Linguistic and extra-linguistic parameters for early detection of cognitive impairment
With an increasing aging pyramid the number of people with cognitive dysfunctions, such as various types of dementia, has grown at a high rate. However, years before the clinical onset symptoms of dementia, patients exhibit serious deficits in their oral and written communication and visual short-term memory, signs that can be measured and serve as a complement to medical evidence to discriminate the performance of healthy (elderly) controls or even predict poor cognitive health in late life. The aim of the project (2016-2019) is to apply and explore automatic linguistic analysis to language samples produced by persons at various stages of cognitive decline in order to identify important linguistic markers that can be used as a complementary, early diagnostic, prognostic or screening tool. Language, or rather linguistic performance in this context, are various forms of spoken or written language production and comprehension, e.g. transcripts of audio-recorded utterances; accessible language-based interaction through the web or measures from an eye tracking device. A correct and timely diagnosis of neurodegenerative brain disorders, such as Alzheimer’s disease, and differentiation of various types of dementia is of great importance to clinicians. The project intends to perform research in the areas of Natural Language Processing (NLP) that will allow us to broaden opportunities for multidisciplinary research activities between researchers from humanities, computer sciences and medicine.

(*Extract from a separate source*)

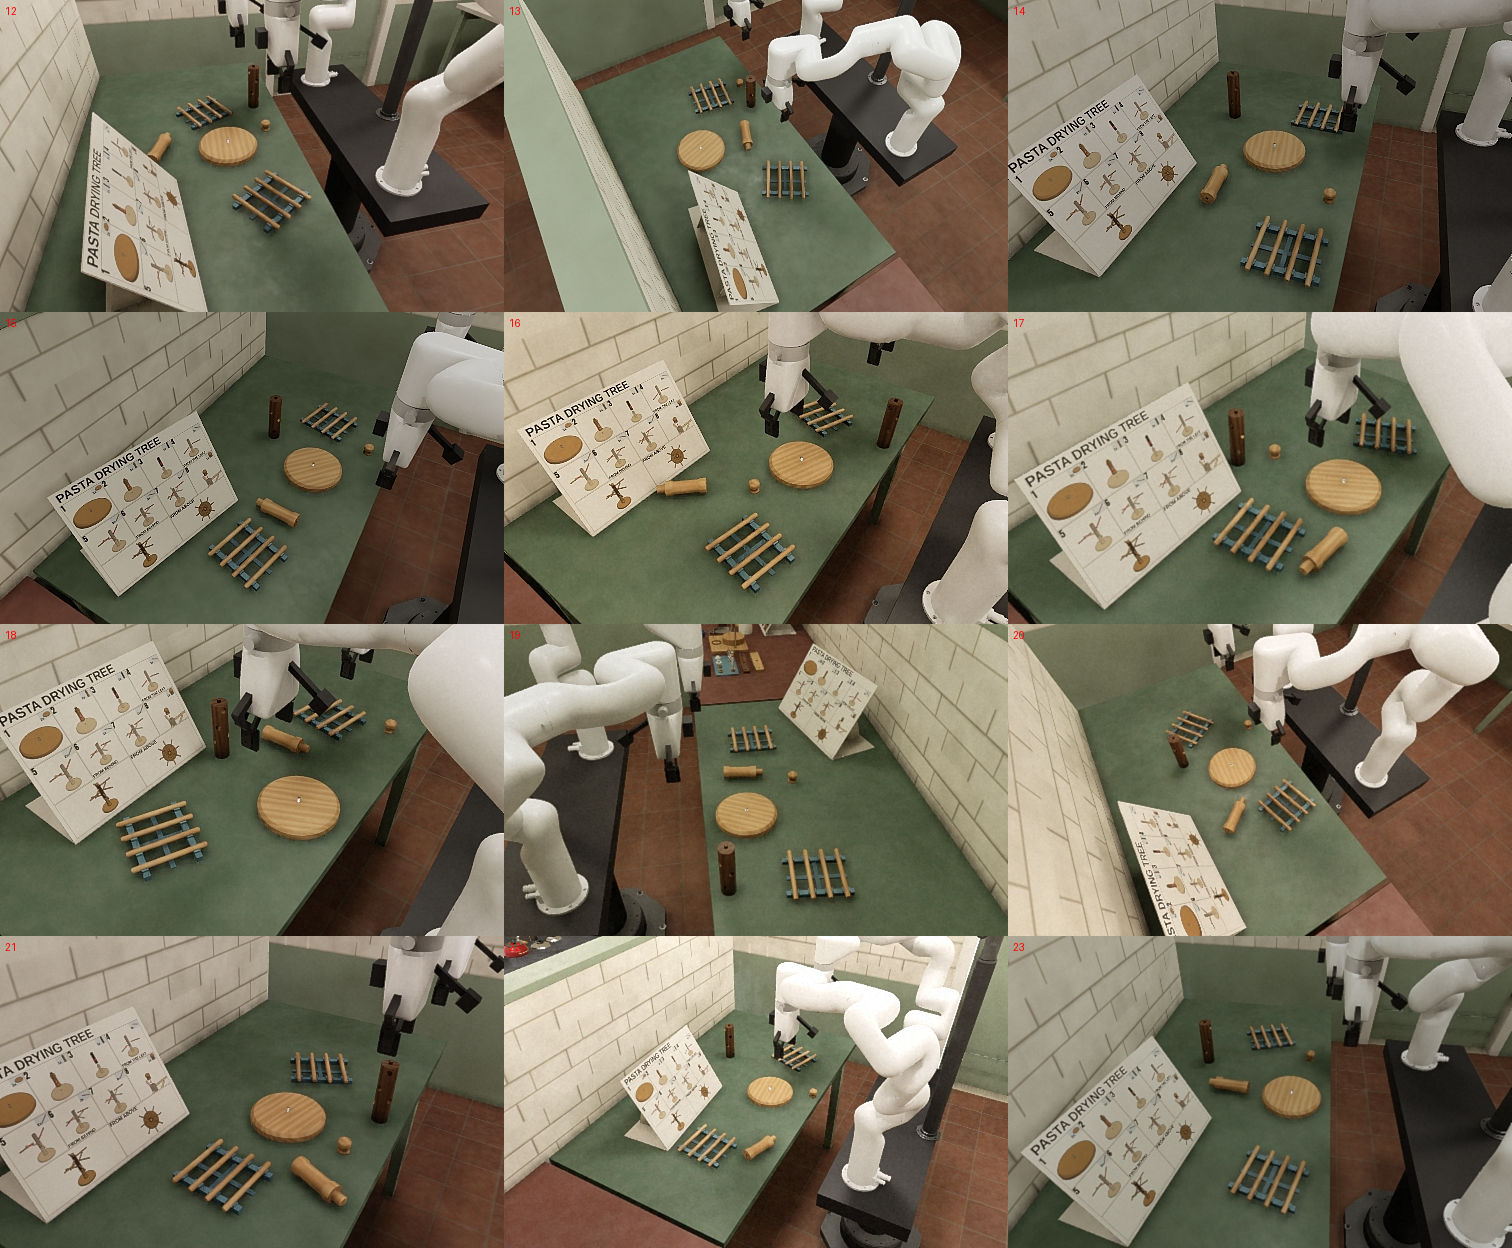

The aim of the project is to adapt, develop and test methods that in isolation have shown promising outcomes on tasks related to the project’s focus; i.e. (early) detection of dementia, differentiating between various dementia types and controls and also increase our understanding of the cognitive processes that underlie written text and certain forms of spoken language production. Unlike previous models, based solely on a certain aspect of language abilities (i.e. on written or spoken language alone), the project is comprehensive and more likely to provide new insights in the area of dementia detection and improve practices applied so far. The project will build on the success stories of the past and focus on the interplay between various types of technologies that hold the potential to provide reliable estimates for the detection of cognitive decline. The project emphasizes its interdisciplinary nature, by bringing together researchers from humanities (computational linguistics/language technology), computer science and medicine, and foresees the development of a comprehensive set of novel analytic approaches not explored jointly in the past. Discovering evidence about linguistic performance and identifying whether the addition of new ways for investigating, combining and evaluating measurement and other parameters for improvement of established models can advance our understanding of: i) the boundaries between normal aging and dementia; ii) its effects on linguistic performance extrapolated from various sources and iii) whether effects of cognitive decline can be seen across (daily) language production. NLP in health care has recently started to receive increasing attention worldwide by addressing questions where "language", in a wide sense, seems to have a lot to offer. New ideas and application of methods from computational linguistics and NLP to real-world problems in health are welcome and we look forward to a close collaboration with prof. Graeme Hirst and his colleagues, whose novel research in the area of detecting AD, and other forms of cognitive decline is leading in finding new ways for tackling such degenerative conditions.